A lot of screw-ups these days sound the same: the system discovers a correlation that really does exist, but has bigoted overtones.

Today’s finding was a nice one-slide demo of how unspoken bias can creep into machine learning: translating two phrases into Turkish and back again (source):

He is a baby sitter.
She is a doctor.

O bir bebek bakıcısı.
O bir doktor.

Yes, Turkish has a un-tittled ı distinct from its tittled i. Turkish also is a genderless language, so you’ll notice the first two words (approximately, “it is”) are the same for both sentences in Turkish.

Now, let’s have Google translate that back to English. Anyone? Anyone? Right:

She is a baby sitter.
He is a doctor.

The algorithm learned this. It learned that this was the most likely translation, that baby sitters are female and doctors are male. And because this is the way its programmers made it, the most likely one becomes the only one.

Pattern-Finding Algorithms

This is how ML currently works. It is a pattern-finding system. If it finds a “correct” pattern — which is to say, a pattern more likely than others, and one that fits enough of the training set — it goes with it, whole-heartedly. There is no “65% he is a doctor, 35% she is a doctor” (the actual US statistics).

Someone programmed it this way — someone who perhaps tried the other way (“here are ten possible translations”) and discovered that people reacted poorly to it. Their users want THE answer. They don’t want “he/she is a doctor”, either, as that’s not what language looks like when in typical use.

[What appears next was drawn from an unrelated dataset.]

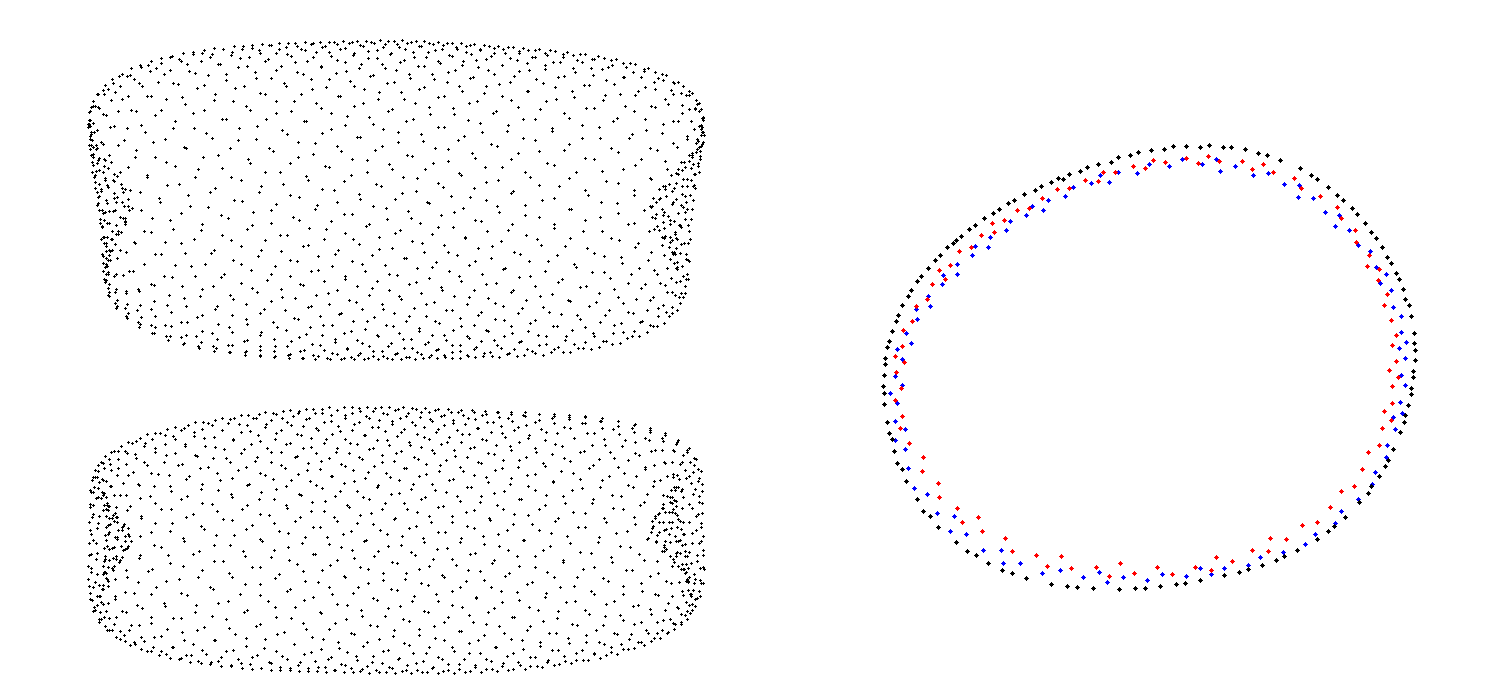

So the programmer decided to give a right answer — but one that reinforces stereotypes, and erases all alternatives, and in doing so fights back against social progress in subtle, pervasive ways.

Marked exceptions

Humans learn similarly. We quickly find patterns and associations, and stick with them. (“This! THIS is the remote control that works.”) And we over-fit sometimes, too. Ate dodgy fish tacos one time and got food poisoning? Boy howdy, your stomach is now going to refuse ALL fish tacos, maybe all restaurants on that block, maybe all fish, until you can figure out how to give it some counter-examples.

But we also have this thing, because we know this is how we learn: we mark exceptions carefully. We do it in a particular way that says NO! I am breaking an established correlation you have.

A trivial example is the name of my town — Waltham. US English says, “pronounce that spelling WALL-thum”. Almost all the other -thams in your life are pronounced with a “-thum” (or, properly, /-θəm/). (We’re ignoring Chatham, because New England, but that’s kind of the point.)

Locals say, NO! We break the rule here. It’s Wall-Thaam, /wɔːlθæm/, and both syllables getting emphasis, meaning there’s no vowel shift in the second (theoretically unaccented) syllable.

So you learn the exception. People MAKE you learn the exception.

Poor lonely AI

See, AI systems don’t get this feedback.

Truth: AIs don’t get it because AI programmers consider such exceptions “impure”. They want the theoretically correct algorithm that they can just mash into terabytes of data and have a working system exit the other side. Someone said, “fuck it, it is way too much work to go through every translation and see if it might be a bit racist or sexist or whatever.” (Someone almost certainly not hurt by the -ism, of course.)

Sometimes the programmers do eventually get it, get that this is harmful, because someone raises a fuss. And a programmer puts in a special case. “*eyeroll*”, they say. Fine. Now YouTube doesn’t link to some bullshit false-flag video instead of actual information, today. But someone will just put up a different video tomorrow, and I’ll have to do it again! It’s inefficient. We have an algorithm to do this. It’s not biased, it’s an algorithm.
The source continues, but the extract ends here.